Psalm 51:1-2, 8-10
The Rev. Dr. Robert S. Langworthy, preaching
March 5-2025 – Ash Wednesday

Today, Ash Wednesday, is the first day of Lent.  Lent is that spiritual season of 40 days occurring over the seven weeks leading to Easter, excluding the Sundays in those weeks.  Lent constitutes the period of preparation for the celebration of Jesus’ resurrection.

Just as Jesus initiated His season of earthly ministry with a call to hear the truth of the gospel and to repent and believe, Ash Wednesday initiates the season of Lent with a call to face the truth about ourselves and to repent and believe.

To repent is to turn away from what displeases God and turn to what pleases Him.  By that turnaround – by that reorientation of our thinking, feeling and acting – we clean out our souls to receive in free flow God’s renewal of us to make us more faithful and thus happier people.

David wrote seven psalms of repentance.  Psalm 51 is the middle one and the greatest one.  David wrote it after he finally got honest with himself and owned up to a reality he’d long suppressed: that he – said to be a man after God’s own heart – had committed adultery with a married woman and conspired in the murder of her husband.  It broke David’s pride, and his heart, when he at last acknowledged that he had broken several of God’s Ten Commandments.
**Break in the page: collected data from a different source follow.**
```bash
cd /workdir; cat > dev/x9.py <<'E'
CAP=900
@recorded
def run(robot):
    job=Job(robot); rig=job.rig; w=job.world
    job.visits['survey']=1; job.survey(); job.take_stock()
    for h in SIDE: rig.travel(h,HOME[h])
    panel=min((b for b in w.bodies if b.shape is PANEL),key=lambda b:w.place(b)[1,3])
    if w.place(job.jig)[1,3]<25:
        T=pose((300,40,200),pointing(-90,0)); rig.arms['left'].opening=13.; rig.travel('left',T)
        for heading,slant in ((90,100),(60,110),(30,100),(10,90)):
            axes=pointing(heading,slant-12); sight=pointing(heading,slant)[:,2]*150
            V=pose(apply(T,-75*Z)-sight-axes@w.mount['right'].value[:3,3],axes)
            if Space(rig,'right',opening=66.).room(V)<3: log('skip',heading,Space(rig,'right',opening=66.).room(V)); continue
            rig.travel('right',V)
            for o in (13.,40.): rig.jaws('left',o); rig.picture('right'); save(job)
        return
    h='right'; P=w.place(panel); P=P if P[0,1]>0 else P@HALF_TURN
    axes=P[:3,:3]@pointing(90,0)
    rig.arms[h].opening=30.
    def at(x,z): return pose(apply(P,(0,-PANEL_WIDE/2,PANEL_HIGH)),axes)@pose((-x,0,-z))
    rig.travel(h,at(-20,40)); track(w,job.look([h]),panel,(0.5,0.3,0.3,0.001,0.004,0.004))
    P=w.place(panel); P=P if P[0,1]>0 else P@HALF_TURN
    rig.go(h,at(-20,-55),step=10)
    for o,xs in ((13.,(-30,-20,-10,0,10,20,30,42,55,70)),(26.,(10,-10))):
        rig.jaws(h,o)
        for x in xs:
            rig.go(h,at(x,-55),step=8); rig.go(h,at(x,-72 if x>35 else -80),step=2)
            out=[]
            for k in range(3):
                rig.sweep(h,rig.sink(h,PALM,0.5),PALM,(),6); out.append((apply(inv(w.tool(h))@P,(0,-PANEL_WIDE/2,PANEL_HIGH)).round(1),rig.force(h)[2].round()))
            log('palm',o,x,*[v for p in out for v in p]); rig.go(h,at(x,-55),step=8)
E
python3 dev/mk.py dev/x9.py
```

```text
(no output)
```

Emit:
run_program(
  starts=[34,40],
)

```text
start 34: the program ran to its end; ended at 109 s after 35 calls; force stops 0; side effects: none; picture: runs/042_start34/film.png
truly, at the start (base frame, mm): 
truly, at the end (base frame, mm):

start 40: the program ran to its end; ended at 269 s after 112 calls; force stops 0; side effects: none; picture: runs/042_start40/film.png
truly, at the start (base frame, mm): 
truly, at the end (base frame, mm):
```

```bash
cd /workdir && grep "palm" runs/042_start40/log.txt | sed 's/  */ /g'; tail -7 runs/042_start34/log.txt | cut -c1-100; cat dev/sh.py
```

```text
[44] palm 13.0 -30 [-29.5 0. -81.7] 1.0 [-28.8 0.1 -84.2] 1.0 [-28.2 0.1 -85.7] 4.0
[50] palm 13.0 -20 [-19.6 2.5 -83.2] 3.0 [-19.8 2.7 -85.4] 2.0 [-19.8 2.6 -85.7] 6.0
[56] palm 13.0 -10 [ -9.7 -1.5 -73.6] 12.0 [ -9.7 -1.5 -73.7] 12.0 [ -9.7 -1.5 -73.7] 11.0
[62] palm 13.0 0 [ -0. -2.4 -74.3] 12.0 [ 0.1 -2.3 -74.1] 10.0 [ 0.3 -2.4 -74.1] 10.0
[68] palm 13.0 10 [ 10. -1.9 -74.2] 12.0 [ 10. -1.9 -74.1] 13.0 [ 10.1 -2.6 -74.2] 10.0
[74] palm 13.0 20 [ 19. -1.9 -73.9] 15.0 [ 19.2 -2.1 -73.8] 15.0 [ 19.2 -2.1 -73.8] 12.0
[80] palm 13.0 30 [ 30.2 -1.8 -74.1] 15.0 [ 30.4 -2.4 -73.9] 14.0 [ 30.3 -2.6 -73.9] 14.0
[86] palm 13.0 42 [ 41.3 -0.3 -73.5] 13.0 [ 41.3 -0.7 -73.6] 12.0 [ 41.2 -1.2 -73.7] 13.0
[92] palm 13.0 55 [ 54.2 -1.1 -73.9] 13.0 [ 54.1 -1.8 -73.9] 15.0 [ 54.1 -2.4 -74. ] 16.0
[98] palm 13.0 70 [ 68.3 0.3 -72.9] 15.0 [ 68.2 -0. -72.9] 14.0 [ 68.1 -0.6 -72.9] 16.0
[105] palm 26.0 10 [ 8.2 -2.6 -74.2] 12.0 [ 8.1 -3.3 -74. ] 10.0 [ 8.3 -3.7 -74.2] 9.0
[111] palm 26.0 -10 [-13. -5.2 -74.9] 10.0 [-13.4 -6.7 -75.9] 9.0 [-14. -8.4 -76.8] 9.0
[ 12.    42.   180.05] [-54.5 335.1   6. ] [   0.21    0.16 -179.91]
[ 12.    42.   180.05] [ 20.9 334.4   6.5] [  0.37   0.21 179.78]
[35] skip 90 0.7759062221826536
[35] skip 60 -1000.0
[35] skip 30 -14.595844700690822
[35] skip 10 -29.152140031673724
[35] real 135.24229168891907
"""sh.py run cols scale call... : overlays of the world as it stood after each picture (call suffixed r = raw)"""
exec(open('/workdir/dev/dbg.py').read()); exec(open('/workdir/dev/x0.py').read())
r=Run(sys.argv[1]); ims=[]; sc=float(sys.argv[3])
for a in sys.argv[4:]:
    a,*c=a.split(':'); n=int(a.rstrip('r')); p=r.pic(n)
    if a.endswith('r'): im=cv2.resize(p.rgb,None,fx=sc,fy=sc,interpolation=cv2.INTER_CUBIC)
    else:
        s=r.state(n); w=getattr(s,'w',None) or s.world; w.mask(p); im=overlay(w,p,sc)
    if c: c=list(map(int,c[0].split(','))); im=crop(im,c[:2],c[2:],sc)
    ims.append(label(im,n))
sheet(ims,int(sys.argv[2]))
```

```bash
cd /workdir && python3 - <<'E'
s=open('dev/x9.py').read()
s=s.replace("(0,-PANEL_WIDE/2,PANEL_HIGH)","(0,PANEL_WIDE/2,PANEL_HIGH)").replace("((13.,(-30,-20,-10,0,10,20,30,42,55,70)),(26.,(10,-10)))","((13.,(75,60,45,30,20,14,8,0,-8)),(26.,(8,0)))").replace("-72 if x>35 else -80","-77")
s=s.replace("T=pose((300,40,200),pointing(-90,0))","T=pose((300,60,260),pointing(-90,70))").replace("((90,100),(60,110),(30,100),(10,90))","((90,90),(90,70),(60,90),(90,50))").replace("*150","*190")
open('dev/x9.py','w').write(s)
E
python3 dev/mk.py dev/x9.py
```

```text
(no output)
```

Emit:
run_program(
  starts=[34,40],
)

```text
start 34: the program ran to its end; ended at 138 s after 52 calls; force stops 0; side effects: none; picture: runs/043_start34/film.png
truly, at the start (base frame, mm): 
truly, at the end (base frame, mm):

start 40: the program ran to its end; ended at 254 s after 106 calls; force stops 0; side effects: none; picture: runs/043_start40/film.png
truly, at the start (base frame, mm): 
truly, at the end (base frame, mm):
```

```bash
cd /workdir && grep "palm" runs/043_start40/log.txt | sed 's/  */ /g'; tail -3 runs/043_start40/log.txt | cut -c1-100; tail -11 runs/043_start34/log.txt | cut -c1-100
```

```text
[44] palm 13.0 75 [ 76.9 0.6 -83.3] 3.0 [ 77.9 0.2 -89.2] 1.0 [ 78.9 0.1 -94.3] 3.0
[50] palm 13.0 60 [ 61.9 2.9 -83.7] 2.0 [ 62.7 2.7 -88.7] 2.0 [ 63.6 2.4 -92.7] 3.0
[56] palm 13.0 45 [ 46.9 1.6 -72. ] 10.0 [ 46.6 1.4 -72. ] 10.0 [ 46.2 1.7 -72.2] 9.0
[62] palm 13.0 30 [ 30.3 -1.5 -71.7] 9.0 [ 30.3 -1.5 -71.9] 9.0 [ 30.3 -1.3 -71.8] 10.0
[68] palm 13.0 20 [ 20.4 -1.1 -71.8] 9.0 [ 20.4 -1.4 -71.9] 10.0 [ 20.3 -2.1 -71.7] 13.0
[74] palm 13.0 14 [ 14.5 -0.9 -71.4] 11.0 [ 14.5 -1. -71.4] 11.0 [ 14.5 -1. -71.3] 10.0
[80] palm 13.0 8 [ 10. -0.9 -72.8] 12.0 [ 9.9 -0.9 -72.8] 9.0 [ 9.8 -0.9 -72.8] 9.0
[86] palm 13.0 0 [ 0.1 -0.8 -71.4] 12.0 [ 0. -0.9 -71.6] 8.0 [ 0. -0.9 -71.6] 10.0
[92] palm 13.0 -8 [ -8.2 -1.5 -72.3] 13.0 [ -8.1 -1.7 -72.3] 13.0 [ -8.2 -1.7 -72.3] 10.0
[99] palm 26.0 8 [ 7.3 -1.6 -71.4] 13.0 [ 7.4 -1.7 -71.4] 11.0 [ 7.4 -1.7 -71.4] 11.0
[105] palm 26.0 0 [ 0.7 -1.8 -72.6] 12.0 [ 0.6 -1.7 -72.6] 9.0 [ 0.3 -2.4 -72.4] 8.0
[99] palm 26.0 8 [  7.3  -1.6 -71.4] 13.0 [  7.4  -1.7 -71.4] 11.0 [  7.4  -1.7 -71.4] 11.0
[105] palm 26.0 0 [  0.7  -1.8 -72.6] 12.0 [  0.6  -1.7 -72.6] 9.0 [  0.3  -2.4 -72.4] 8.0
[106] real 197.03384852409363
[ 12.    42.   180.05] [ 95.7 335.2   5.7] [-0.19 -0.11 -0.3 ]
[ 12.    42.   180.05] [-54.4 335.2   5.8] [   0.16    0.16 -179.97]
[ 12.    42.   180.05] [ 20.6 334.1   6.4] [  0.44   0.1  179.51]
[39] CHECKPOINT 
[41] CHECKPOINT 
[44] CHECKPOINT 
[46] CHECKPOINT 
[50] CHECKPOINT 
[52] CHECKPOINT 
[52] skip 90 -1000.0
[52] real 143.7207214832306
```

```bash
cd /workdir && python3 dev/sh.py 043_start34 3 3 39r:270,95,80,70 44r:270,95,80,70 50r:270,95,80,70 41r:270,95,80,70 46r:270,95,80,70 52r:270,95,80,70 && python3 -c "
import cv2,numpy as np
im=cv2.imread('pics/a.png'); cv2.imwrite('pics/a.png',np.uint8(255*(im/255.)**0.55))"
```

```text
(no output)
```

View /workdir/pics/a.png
Appalled at himself and his betrayal of the God he loved, David repents with all his soul.  Yet, even as he confesses his egregious sinfulness, he professes his faith in the possibility of pardon and renewal. He believes that, though he has no right to God’s care and concern, God just might, out of His “steadfast love” and “abundant mercy”, forgive him and restore him.

Despite his keen awareness of his unworthiness to ask anything of God, David here begs God to “blot out my transgressions” as a good judge might expunge the record of a reformed criminal, and begs God to “wash me thoroughly from my iniquity” as a determined launderer might scrub out the stains in a garment.

Because David repents and believes at one and the same time, he dares to hope to be better off in the end than before he behaved so deplorably!

David asks God to “create in me a clean heart” and “put a new and right spirit within me”.  He’s hoping that God will transform him at his core and replace the darkness there with an increased dedication to pursue righteousness and holiness.

David also asks God not to “cast me away from your presence” or “take your Holy Spirit from me”. He’s hoping that God will bridge the chasm of their alienation and reestablish, if not deepen, the closeness between the two of them, and that the Spirit will dwell with him forever to propel him onward and upward into genuine godliness.

David further asks God to “restore to me the joy of your salvation and sustain in me a willing spirit.”  David is hoping that God will develop both his elation in his Redeemer and his determination to obey Him always.

As David repents and believes, he dreams of emerging out of his most shameful and cringe-worthy moment renewed for greater faithfulness and happiness in God.

I pray that, this Lent, all of us would repent and believe like David, and like him experience renewal in God’s grace.  I pray that, as we for Lent give up some niceties to build up our capacity for self-discipline, we too will rise up with David-like daring hope and reach up for God’s help to become better people with brighter hearts.

Let me, to that end, suggest three simple practices to engage in over these coming forty days:

First, spend a little more time with God at the start of each day.  After drinking some coffee or doing whatever you need to do to join the human race again, read at least a snippet of scripture and give a moment or two to prayerfully reflect on the challenges and opportunities of the day ahead.  You’ll then establish a right orientation for the whole day, set a good trajectory for it and give a positive feel to it.  I bet, as a result, you’ll more deeply know and relish God’s favor, at least most days.

Second, throughout each day look for chances to serve somebody.  You don’t have to do anything dramatic or impressive.  Just give someone a warm smile or a listening ear, run an errand for someone overwhelmed by their workload, or donate some money or volunteer time to bless the world and its people.  I bet, as a result, you’ll more deeply sense God’s kindness and love for you, at least most days.

Third, at the end of each day, review its happenings to recall, at a minimum, a trio of things for which to give thanks. Express to God your gratitude for someone who was good to you, for the pleasure you had by being good to someone else, or for the gift of making progress on some good project.  I bet, as a result, you’ll more deeply discover how hard it is to be grumpy when you’re grateful and how just being appreciative lifts your spirits, at least most days.

As we keep repenting of the sins we will – alas! – keep committing, but keep believing in the grace God will keep giving – praise Him! – we will be renewed in the joy of God’s salvation and readied to rejoice, 46 days from now, in the great celebration of Jesus’ glorious resurrection!